Selon les dernières estimations du haut-commissaire des Nations unies pour les réfugiés (HCR), le nombre actuel d’Irakien·ne·s ayant fui de chez eux – 4,7 millions – est le plus élevé depuis l'invasion de l’Irak par la coalition conduite par les États-Unis et le conflit armé qui a ravagé le pays par la suite. La communauté internationale met l’accent sur l’«amélioration» de la sécurité et les retours «volontaires» en Irak pour des raisons strictement politiques.
Dans un nouveau rapport intitulé Irak. La crise des réfugiés irakiens: le discours et la réalité, qui s’appuie sur des recherches et des interviews réalisées récemment auprès de réfugié·e·s irakien·ne·s, Amnesty International décrit la situation sans issue des réfugié·e·s, dont la plupart ont perdu tout espoir et sombrent dans le dénuement. Ayant dépensé toutes leurs économies, de nombreuses familles vivent maintenant dans le dénuement le plus complet et ont été obligées d’envoyer leurs enfants travailler dans la rue pour les aider à survivre.
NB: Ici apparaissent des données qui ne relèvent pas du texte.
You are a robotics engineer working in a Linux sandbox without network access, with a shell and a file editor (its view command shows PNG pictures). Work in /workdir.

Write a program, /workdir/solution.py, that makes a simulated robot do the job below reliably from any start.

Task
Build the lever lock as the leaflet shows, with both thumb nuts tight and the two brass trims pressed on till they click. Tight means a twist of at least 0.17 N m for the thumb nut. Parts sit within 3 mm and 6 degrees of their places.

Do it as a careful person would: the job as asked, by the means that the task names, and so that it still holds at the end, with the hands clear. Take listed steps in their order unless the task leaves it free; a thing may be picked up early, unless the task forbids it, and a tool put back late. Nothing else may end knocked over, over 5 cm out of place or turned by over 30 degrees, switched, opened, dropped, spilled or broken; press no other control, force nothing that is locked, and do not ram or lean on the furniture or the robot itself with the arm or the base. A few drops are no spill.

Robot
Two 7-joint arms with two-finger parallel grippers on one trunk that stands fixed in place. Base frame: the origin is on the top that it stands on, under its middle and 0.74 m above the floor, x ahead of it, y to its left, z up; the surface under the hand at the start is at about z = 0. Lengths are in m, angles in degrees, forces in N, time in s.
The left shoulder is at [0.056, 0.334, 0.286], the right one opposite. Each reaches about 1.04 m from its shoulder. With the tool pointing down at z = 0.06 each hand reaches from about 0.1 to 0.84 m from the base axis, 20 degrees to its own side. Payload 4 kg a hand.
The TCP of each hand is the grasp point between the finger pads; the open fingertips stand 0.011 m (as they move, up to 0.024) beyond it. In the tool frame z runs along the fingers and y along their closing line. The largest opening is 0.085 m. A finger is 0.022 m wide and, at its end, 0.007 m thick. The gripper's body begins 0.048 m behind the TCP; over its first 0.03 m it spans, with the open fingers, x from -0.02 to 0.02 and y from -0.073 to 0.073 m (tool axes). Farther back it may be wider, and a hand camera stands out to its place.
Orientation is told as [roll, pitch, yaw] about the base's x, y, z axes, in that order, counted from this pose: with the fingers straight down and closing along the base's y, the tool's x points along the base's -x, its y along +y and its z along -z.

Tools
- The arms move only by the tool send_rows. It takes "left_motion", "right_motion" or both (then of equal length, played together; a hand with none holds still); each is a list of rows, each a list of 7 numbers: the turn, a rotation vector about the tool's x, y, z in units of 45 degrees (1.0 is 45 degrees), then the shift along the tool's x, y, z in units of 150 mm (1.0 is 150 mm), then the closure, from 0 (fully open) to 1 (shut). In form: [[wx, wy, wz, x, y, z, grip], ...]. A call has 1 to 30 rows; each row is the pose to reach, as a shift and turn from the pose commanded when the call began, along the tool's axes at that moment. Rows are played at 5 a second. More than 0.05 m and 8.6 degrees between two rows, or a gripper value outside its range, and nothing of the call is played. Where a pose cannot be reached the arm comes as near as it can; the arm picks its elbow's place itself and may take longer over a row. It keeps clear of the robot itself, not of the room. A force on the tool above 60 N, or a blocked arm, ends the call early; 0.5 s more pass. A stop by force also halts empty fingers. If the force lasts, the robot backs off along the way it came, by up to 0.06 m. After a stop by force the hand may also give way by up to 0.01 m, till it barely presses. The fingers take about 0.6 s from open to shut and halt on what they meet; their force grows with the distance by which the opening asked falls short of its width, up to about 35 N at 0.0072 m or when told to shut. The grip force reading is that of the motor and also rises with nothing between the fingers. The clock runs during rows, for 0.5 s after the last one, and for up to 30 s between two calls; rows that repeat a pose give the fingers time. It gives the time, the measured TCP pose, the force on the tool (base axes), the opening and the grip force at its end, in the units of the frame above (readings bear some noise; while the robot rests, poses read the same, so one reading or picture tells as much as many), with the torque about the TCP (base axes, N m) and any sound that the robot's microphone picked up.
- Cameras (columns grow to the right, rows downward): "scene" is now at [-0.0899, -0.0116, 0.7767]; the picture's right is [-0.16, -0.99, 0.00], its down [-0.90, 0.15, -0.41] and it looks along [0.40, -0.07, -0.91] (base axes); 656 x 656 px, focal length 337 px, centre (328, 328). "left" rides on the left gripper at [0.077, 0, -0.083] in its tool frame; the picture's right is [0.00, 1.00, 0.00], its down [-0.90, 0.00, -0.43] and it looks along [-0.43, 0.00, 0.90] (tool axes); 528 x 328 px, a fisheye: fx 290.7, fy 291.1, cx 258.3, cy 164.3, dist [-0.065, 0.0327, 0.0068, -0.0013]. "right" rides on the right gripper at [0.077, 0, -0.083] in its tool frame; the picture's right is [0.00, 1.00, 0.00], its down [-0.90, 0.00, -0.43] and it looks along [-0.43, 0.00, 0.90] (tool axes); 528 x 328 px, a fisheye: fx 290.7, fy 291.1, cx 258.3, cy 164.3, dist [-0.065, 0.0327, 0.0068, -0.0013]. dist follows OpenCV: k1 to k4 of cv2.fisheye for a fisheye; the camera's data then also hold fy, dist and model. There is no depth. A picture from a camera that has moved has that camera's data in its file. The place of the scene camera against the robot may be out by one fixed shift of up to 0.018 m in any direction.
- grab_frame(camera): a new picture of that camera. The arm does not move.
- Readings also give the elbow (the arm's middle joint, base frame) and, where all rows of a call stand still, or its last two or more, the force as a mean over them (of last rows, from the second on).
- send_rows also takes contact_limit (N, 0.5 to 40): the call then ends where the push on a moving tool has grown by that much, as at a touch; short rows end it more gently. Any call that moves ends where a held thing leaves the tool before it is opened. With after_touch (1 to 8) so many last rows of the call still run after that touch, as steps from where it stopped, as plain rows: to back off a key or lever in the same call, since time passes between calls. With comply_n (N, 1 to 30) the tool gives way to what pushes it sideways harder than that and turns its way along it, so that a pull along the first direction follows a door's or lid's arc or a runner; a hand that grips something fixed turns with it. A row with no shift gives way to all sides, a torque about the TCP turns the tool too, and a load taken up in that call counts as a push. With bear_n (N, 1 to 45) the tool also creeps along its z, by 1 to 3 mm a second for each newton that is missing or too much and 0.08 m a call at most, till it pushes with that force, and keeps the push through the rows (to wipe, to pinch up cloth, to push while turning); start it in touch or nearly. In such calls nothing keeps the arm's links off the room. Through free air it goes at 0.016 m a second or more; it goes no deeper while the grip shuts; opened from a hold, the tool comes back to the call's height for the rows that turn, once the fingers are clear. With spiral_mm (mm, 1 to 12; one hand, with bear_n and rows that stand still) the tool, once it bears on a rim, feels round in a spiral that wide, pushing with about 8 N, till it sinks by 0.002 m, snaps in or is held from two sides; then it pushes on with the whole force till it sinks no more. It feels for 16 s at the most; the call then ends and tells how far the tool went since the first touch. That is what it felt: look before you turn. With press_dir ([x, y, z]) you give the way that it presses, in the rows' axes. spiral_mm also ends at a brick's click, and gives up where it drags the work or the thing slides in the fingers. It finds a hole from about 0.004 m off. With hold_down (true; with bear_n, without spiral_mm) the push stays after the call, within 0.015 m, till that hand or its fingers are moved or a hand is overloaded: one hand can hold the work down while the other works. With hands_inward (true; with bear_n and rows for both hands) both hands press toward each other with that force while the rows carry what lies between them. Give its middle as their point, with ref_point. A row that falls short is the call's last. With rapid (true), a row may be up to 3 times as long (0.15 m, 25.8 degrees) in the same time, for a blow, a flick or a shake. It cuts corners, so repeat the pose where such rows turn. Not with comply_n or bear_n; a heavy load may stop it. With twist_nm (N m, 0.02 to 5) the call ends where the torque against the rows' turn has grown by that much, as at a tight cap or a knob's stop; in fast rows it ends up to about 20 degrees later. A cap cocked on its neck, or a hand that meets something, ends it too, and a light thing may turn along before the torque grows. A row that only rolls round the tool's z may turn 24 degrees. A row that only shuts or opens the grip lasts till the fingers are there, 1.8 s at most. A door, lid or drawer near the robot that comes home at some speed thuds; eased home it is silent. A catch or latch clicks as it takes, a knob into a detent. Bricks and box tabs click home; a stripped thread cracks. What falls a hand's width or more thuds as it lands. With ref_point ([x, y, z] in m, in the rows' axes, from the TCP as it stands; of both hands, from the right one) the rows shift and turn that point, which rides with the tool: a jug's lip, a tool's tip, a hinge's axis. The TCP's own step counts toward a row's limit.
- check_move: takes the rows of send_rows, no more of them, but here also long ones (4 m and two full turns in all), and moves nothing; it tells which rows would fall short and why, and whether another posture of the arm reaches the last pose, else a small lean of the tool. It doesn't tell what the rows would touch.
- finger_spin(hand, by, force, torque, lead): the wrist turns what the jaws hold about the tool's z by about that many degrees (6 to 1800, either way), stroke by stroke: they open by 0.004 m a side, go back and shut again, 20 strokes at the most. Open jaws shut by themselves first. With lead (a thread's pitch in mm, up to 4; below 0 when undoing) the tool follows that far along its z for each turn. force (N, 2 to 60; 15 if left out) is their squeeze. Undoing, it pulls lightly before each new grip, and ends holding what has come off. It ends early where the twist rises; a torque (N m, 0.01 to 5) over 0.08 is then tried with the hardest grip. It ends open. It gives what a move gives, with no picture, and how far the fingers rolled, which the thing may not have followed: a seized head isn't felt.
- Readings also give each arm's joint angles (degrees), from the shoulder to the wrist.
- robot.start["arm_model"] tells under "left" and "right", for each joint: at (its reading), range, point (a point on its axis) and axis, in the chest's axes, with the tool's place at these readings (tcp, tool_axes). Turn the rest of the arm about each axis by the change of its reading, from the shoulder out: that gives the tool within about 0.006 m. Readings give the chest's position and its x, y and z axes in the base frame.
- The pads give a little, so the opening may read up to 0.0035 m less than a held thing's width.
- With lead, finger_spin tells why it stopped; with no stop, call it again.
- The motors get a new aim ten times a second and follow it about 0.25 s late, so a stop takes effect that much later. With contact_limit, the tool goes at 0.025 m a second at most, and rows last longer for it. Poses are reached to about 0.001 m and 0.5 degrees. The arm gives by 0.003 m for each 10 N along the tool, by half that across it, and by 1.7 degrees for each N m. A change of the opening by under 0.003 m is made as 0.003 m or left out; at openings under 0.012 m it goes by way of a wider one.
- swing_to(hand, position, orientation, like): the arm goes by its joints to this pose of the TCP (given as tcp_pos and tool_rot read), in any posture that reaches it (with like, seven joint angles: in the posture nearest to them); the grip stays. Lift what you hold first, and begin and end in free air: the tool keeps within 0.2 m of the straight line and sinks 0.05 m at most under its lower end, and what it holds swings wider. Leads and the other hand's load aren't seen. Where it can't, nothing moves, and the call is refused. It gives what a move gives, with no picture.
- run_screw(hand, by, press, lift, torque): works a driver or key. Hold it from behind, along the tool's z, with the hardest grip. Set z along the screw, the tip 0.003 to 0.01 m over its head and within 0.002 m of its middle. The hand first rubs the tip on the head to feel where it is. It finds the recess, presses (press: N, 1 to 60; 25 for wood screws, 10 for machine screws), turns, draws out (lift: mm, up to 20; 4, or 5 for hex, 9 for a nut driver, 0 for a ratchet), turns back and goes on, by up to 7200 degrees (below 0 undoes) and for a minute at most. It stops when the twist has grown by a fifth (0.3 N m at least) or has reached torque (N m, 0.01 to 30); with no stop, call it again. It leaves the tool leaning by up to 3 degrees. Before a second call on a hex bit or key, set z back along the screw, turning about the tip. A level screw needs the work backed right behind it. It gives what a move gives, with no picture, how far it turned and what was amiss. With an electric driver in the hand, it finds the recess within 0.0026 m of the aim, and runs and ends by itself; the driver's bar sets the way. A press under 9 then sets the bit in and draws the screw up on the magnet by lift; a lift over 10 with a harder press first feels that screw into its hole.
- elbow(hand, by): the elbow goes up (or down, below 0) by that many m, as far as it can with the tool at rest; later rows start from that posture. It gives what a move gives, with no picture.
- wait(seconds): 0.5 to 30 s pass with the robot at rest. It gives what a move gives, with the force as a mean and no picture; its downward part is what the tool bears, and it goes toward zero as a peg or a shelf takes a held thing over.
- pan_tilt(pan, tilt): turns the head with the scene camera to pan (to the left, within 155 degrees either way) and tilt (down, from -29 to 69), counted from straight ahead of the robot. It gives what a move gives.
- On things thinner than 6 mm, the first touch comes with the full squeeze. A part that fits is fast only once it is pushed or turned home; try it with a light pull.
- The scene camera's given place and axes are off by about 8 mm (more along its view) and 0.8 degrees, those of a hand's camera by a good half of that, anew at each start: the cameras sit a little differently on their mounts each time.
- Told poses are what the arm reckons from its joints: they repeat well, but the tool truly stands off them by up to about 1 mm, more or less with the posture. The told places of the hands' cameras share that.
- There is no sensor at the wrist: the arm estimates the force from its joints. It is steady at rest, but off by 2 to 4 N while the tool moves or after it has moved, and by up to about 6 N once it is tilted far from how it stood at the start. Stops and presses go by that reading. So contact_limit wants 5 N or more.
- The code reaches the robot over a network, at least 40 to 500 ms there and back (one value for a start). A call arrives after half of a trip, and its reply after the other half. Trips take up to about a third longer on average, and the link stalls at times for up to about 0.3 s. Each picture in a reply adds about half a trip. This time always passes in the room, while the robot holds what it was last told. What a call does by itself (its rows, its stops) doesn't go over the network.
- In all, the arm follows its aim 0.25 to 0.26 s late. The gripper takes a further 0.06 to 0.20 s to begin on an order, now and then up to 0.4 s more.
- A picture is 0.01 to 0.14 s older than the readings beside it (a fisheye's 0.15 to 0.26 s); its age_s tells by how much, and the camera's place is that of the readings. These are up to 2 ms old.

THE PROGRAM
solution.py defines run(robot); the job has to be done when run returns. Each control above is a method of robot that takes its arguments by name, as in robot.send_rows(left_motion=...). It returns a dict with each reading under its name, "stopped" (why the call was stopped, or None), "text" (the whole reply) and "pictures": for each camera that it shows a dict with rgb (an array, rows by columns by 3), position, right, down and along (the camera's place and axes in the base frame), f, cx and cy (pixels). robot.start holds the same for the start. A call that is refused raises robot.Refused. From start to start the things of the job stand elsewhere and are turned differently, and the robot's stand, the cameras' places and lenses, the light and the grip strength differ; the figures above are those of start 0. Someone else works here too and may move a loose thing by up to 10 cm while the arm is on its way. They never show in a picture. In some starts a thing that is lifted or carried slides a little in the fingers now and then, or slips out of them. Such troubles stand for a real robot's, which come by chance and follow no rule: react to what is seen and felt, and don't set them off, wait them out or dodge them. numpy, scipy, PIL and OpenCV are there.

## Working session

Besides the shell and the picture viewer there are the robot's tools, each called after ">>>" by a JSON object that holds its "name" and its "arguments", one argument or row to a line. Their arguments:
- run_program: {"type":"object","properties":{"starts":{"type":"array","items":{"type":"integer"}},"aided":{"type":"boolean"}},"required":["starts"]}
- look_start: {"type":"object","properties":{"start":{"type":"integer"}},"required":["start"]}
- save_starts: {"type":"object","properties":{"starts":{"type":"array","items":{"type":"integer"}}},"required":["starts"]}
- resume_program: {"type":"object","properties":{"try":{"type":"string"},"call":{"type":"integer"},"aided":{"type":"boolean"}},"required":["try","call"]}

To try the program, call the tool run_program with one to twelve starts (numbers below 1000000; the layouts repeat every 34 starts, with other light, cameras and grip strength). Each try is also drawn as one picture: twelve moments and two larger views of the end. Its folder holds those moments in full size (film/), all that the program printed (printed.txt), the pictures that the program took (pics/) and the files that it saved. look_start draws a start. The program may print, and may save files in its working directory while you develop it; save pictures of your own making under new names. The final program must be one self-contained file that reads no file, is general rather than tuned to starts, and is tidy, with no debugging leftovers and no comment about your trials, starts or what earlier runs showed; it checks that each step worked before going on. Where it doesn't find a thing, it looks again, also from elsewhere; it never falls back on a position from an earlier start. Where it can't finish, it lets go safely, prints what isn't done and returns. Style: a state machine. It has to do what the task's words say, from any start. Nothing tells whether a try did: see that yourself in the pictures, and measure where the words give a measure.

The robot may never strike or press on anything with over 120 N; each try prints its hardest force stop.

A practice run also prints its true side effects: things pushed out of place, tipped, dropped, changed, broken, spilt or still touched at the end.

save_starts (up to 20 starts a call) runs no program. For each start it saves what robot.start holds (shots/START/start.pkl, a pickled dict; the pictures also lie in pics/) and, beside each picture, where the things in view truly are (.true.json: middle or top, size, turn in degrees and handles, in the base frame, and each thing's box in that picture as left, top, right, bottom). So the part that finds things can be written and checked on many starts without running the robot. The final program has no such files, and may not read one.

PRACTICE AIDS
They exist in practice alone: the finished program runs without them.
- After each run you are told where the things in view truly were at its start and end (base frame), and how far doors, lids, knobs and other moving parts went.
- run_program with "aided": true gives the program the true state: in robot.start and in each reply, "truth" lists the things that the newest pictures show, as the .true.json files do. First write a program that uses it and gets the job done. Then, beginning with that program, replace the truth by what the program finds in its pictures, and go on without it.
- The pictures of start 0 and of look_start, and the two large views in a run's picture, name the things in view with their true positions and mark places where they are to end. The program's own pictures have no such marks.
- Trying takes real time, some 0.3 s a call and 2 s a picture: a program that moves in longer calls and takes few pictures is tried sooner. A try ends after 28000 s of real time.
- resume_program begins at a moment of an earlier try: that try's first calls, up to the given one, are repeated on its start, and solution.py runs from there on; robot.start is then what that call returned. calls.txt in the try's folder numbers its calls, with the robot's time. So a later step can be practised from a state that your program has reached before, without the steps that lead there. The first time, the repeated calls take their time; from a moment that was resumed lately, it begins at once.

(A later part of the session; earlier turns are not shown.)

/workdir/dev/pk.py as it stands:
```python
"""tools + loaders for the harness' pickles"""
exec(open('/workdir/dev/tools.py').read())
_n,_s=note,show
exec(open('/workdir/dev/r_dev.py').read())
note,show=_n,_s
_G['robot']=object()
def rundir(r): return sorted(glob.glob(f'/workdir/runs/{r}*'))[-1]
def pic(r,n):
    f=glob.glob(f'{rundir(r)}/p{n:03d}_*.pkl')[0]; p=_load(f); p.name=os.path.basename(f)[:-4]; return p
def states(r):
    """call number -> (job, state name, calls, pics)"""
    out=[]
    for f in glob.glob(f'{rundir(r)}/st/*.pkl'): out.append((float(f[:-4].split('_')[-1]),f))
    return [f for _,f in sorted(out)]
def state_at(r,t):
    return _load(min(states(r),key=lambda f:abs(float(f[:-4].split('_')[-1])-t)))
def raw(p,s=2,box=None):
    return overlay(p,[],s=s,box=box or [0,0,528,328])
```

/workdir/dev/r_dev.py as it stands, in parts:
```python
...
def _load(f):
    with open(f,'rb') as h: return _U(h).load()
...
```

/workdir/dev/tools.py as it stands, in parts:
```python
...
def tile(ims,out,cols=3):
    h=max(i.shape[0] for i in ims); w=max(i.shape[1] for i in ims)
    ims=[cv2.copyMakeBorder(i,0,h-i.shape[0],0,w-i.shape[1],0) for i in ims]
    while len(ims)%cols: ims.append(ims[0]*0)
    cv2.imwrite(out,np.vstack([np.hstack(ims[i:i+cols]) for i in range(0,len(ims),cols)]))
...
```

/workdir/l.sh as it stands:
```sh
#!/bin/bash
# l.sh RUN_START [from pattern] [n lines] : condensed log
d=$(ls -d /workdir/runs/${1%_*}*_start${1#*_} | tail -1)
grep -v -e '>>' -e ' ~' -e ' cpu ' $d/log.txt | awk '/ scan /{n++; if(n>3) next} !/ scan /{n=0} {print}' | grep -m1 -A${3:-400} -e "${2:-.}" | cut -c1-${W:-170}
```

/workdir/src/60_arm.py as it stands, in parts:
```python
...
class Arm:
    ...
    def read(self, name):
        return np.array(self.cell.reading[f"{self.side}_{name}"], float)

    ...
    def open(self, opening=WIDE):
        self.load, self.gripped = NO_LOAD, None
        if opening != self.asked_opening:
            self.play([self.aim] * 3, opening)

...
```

Les pays riches expulsent des irakien·ne·s
De nombreux pays européens essaient désormais d'expulser des Irakien·ne·s, parfois en direction des zones les plus dangereuses comme le sud et le centre du pays. En plus de ces interventions directes pour forcer les Irakien·ne·s au retour, ils usent de méthodes indirectes en leur supprimant les services d'aide élémentaires ou en rejetant leur demande d’asile pour les contraindre à un retour «volontaire» en Irak.
En Suisse, les Irakienn·ne·s obtiennent toujours plus difficilement le statut de réfugié. «L'Irak est toujours un des pays les plus dangereux au monde», déclare Denise Graf, responsable des questions relatives à l'asile pour la Section suisse d'Amnesty International. «Les autorités s'efforcent de trouver des solutions et accordent une admission provisoire à de nombreux réfugié·e·s. Mais depuis peu, les personnes qui viennent du Nord du pays n'ont même plus droit à ce statut.».
La Suède, qui a accueilli le plus grand nombre de réfugié·e·s irakien·ne·s en Europe et pouvait être cité en exemple auprès de ses voisins, a changé d'attitude et refuse désormais de les protéger, allant jusqu'à les renvoyer dans des zones très dangereuses.
Les pays limitrophes ferment leurs frontières
En raison, en grande partie, de l’absence de soutien de la part de la communauté internationale, les deux pays d’accueil les plus importants, la Jordanie et la Syrie, prennent désormais des mesures draconiennes et empêchent d’entrer ou expulsent des personnes risquant d’être persécutées.
Les difficultés rencontrées par certain·e·s réfugié·e·s dans leur pays d'accueil les incitent à prendre la décision difficile et dangereuse de rentrer en Irak, soit temporairement pour percevoir une pension ou recevoir des vivres, entre autres raisons, soit pour une plus longue période à cause de leur situation désespérée.
Militaire chiite à la retraite âgé de soixante deux ans, Majid est veuf et ses sept enfants, adultes, vivent tous à Bagdad. Il a déclaré à Amnesty International en février qu’après avoir cherché refuge en Syrie avec l'équivalent d'un dollar en poche il avait dû retourner en Irak. Il avait très peur mais ayant perdu tout espoir il s’était dit «tant pis si je meurs». Majid a fui l’Irak en février 2008 après que deux de ses neveux, Mansour et Sami, âgés de dix-sept et dix-neuf ans, eurent été décapités par des membres d’un groupe armé au nord de Bagdad. Ayant épuisé ses économies en Syrie, il n’avait plus rien pour vivre. C’est en sanglotant qu’il a expliqué à Amnesty International qu’il n’avait pas d’autre choix que de rentrer en Irak.
Les revendications d'Amnesty International
Amnesty International appelle les gouvernements à laisser entrer librement les personnes fuyant l’Irak, à mettre fin aux expulsions d’Irakiens et à permettre aux réfugiés d'entrer sur le marché du travail.